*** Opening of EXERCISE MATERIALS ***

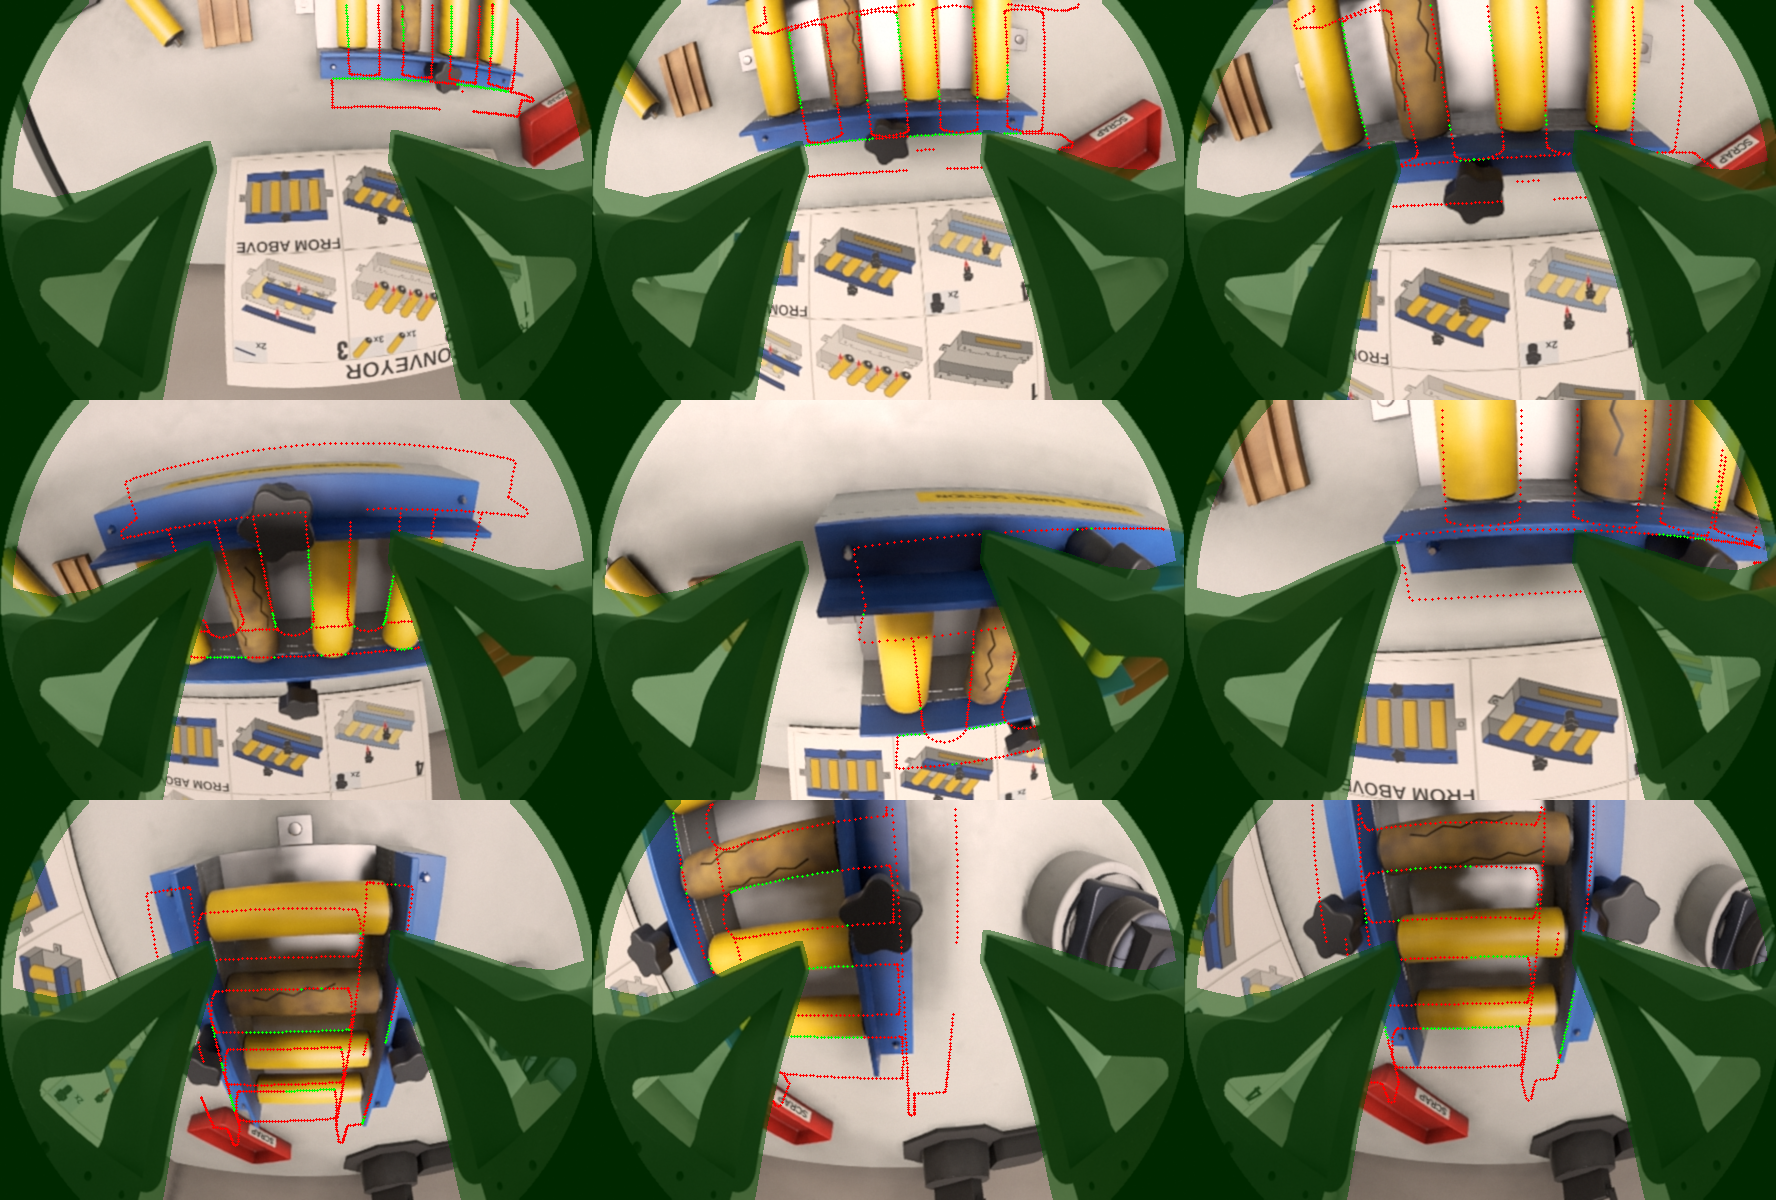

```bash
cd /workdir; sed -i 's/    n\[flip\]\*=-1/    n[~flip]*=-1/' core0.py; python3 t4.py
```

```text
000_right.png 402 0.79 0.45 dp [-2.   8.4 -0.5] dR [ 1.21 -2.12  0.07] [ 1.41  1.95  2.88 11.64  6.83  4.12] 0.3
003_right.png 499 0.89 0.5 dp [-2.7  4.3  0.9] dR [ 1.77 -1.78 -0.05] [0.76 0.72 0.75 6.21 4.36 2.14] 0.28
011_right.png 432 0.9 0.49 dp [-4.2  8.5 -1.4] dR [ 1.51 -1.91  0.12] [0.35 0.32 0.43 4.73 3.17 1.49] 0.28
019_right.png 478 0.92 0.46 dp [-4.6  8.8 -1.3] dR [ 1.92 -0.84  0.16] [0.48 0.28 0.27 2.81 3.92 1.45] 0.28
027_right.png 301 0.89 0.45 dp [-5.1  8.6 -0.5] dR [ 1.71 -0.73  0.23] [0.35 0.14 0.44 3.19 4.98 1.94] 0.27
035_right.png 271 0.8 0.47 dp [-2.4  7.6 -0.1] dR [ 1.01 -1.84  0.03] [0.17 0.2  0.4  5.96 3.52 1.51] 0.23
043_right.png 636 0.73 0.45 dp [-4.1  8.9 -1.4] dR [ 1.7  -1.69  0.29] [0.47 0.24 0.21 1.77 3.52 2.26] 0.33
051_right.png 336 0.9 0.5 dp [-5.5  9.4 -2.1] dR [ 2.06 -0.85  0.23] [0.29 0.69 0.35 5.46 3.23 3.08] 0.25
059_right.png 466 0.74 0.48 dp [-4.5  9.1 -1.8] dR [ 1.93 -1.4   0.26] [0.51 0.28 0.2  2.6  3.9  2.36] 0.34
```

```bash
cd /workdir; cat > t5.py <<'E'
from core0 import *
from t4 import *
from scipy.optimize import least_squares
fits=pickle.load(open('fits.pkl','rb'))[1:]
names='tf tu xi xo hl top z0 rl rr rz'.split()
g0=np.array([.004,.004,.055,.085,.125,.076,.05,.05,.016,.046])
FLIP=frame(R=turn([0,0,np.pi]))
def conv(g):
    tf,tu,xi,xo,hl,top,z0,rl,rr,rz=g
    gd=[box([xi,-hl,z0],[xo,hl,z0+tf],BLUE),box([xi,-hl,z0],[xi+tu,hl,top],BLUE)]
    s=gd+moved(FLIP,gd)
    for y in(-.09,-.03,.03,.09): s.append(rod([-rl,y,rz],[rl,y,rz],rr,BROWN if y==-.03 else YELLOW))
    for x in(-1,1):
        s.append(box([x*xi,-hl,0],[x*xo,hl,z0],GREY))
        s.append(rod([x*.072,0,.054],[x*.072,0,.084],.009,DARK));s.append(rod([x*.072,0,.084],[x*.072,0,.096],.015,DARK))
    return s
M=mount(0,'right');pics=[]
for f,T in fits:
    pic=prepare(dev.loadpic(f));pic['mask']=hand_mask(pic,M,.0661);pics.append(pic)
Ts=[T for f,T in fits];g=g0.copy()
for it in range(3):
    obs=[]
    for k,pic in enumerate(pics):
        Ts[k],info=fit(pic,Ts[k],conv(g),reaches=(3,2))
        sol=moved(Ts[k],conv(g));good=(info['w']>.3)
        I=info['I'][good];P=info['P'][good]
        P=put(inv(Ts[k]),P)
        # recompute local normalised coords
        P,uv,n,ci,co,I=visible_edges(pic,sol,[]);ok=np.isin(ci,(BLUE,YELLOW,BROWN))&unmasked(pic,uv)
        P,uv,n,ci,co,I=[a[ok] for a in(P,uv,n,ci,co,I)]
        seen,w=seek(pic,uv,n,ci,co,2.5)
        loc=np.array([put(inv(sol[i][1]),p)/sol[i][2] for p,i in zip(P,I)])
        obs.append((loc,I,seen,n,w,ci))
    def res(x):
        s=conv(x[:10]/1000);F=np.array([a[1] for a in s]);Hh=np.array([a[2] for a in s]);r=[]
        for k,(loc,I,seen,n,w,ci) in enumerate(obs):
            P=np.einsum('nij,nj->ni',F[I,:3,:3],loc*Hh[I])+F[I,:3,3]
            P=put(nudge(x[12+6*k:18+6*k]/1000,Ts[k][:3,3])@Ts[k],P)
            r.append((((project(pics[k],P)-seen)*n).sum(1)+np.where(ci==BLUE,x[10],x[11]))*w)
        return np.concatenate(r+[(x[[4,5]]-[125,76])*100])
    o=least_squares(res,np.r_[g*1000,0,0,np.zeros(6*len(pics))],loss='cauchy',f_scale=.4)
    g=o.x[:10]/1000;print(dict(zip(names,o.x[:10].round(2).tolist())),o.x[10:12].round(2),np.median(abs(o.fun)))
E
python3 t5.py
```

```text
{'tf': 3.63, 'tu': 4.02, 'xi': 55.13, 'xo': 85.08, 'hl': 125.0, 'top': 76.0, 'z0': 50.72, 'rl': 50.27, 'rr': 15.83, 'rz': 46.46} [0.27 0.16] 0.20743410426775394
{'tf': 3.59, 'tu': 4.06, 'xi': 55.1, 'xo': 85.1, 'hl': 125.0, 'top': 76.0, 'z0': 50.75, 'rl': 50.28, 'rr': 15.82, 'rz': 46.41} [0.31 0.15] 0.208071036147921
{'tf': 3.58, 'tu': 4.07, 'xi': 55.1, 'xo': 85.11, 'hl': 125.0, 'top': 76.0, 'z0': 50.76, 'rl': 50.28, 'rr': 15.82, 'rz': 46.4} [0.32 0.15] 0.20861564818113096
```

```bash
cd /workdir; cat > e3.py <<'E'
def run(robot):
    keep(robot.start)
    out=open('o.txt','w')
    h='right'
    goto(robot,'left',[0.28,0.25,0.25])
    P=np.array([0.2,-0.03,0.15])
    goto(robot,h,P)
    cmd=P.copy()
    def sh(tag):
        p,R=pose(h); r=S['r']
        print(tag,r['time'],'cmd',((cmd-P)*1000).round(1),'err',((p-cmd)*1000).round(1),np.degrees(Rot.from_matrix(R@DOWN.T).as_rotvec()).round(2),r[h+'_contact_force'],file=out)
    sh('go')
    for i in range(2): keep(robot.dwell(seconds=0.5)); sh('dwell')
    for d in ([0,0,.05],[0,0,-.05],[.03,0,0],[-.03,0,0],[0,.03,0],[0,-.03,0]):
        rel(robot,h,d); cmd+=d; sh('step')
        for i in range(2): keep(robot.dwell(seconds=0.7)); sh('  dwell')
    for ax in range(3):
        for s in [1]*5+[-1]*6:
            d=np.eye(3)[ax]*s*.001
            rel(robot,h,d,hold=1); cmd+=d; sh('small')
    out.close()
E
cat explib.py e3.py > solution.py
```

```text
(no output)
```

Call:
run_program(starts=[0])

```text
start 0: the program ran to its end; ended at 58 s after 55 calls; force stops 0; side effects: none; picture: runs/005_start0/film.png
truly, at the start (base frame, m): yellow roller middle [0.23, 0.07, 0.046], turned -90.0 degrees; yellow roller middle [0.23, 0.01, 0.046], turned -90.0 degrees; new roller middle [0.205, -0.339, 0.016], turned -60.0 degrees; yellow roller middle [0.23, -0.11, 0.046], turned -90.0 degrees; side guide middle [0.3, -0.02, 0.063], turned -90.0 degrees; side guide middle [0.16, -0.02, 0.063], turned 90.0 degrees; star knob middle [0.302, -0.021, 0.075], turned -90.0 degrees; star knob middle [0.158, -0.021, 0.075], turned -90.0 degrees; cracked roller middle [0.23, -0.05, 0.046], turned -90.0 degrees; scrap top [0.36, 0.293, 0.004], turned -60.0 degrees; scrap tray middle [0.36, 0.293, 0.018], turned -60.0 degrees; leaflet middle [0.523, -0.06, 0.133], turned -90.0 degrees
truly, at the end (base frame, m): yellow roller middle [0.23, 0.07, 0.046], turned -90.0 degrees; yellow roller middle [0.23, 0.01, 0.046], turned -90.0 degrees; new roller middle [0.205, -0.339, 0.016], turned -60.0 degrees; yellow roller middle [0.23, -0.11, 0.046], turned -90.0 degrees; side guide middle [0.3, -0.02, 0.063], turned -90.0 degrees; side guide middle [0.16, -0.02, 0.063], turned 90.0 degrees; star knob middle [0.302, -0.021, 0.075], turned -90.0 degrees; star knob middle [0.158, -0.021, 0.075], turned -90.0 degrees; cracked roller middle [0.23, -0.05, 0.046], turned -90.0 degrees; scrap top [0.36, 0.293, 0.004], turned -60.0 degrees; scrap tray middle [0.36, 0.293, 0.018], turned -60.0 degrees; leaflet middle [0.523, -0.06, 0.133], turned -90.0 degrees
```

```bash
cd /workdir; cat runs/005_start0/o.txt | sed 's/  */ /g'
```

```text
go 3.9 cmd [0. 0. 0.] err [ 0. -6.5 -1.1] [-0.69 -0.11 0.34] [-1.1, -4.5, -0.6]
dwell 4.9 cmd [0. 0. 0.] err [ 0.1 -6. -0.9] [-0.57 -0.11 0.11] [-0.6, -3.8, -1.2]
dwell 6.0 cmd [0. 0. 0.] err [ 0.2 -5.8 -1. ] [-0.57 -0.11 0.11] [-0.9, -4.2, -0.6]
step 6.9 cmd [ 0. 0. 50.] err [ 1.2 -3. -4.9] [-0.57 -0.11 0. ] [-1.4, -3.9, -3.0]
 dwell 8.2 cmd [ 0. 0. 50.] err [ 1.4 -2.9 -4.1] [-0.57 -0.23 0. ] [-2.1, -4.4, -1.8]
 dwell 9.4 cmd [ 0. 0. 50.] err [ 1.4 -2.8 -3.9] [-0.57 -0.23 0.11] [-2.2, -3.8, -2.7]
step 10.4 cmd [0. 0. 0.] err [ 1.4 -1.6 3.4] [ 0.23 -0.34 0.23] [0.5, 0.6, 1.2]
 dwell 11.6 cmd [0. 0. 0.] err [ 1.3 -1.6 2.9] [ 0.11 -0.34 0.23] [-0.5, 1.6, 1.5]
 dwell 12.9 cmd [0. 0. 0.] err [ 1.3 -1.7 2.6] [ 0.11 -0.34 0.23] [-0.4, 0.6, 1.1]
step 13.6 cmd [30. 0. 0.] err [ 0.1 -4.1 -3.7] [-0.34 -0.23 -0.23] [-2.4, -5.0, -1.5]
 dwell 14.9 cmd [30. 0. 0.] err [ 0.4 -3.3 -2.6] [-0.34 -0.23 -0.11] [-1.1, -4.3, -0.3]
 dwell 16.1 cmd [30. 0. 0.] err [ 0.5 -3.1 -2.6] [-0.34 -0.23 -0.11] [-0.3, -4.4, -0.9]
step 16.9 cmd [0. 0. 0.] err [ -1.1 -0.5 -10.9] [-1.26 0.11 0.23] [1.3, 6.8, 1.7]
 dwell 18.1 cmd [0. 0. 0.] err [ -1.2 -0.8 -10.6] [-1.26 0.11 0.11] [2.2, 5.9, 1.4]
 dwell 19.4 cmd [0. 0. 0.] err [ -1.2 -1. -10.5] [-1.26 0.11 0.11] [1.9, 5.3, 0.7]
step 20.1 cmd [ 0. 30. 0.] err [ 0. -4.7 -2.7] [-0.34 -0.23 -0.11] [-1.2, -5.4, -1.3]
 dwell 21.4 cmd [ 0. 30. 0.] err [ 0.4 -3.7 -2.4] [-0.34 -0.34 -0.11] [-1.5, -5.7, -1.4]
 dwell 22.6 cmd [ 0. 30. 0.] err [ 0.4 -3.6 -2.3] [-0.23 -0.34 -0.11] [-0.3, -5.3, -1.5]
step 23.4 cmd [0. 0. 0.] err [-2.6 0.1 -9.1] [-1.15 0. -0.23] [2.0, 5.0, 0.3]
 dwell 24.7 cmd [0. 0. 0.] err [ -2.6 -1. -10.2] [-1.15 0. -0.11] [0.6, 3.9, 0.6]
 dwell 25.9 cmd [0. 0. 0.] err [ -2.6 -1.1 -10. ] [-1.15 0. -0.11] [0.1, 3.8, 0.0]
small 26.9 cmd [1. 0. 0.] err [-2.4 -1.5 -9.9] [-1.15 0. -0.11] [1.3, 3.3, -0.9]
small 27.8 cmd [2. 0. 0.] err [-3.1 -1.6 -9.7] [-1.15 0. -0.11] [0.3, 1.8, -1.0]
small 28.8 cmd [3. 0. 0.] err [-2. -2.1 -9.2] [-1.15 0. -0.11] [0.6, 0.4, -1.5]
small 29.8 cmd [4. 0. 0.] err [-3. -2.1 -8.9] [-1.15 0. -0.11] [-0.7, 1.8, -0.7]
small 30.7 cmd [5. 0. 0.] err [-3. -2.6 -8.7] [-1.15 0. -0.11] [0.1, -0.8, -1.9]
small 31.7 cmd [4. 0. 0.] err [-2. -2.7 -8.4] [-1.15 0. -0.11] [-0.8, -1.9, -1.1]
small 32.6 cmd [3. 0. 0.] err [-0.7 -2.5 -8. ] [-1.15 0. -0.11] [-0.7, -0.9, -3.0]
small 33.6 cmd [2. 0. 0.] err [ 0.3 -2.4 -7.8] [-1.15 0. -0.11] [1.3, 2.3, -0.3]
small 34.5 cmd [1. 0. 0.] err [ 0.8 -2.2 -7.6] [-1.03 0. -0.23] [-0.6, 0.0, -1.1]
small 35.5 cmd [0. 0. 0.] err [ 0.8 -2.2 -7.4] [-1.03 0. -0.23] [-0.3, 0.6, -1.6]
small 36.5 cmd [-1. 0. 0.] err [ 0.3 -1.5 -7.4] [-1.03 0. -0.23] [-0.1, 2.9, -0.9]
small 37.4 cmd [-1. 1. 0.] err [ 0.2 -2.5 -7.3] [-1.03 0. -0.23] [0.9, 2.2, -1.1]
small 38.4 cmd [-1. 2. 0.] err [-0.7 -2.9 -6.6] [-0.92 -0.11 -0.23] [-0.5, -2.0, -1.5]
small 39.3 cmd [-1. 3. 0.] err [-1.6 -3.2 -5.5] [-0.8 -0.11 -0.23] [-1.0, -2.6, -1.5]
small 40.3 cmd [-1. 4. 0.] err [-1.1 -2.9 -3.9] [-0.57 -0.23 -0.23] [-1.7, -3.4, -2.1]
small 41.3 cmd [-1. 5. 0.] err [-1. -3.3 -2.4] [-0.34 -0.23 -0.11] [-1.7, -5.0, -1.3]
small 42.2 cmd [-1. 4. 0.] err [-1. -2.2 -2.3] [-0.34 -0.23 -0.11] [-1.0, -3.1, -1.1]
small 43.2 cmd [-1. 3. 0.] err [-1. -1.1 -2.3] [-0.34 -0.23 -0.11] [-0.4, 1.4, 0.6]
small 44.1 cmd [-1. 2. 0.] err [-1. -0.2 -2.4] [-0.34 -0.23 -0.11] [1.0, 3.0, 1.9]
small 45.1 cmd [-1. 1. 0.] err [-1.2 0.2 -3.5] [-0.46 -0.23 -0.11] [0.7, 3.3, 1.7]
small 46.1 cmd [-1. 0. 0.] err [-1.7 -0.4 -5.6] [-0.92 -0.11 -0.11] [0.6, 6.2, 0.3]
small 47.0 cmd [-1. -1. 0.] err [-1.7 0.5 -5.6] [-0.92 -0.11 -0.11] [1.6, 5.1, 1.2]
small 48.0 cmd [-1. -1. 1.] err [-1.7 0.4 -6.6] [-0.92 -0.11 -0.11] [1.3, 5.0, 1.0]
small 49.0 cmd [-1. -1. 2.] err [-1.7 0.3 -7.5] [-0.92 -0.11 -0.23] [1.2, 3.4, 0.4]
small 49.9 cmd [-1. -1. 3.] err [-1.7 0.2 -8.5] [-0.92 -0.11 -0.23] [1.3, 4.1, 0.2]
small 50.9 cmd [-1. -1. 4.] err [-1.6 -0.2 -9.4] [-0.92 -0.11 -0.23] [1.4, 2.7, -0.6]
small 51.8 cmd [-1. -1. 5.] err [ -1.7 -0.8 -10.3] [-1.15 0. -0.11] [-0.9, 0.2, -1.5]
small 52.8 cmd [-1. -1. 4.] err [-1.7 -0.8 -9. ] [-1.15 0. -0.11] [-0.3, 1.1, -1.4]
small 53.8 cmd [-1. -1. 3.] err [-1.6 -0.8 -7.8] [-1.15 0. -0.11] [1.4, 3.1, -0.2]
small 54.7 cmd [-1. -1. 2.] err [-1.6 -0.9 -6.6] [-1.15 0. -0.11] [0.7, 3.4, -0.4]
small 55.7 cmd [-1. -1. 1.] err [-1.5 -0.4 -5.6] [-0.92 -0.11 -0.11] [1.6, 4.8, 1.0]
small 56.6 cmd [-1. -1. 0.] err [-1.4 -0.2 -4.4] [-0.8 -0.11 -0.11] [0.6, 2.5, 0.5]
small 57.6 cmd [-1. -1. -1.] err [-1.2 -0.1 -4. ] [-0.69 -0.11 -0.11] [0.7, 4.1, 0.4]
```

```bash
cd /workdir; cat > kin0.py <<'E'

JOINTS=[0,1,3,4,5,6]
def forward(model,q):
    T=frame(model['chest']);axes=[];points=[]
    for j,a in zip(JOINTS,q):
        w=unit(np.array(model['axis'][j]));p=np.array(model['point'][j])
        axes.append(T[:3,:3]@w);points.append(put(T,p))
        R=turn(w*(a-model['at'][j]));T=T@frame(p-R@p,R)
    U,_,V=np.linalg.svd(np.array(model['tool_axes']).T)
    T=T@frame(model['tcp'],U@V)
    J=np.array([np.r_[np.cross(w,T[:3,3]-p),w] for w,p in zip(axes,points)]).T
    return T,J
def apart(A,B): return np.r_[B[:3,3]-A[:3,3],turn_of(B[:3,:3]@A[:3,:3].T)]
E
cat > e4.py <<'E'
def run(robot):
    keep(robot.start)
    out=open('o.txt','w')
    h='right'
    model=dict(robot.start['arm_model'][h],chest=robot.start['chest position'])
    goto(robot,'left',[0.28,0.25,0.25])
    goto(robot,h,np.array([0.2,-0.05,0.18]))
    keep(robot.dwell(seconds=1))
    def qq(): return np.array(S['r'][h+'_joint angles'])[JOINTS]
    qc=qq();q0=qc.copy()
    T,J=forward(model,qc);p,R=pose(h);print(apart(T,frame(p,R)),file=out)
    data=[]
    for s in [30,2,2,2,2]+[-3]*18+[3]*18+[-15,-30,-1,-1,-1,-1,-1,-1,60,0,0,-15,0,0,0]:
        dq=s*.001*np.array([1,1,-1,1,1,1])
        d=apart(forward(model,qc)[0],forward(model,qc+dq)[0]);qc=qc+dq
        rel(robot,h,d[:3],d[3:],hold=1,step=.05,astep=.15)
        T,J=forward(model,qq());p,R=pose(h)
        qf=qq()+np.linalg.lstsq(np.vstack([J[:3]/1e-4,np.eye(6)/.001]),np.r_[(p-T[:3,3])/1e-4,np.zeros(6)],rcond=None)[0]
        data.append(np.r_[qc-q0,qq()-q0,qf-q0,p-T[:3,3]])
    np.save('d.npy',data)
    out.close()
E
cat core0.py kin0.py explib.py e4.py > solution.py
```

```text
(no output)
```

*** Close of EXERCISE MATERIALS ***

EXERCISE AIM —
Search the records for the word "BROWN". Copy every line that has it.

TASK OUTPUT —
    for y in(-.09,-.03,.03,.09): s.append(rod([-rl,y,rz],[rl,y,rz],rr,BROWN if y==-.03 else YELLOW))
        P,uv,n,ci,co,I=visible_edges(pic,sol,[]);ok=np.isin(ci,(BLUE,YELLOW,BROWN))&unmasked(pic,uv)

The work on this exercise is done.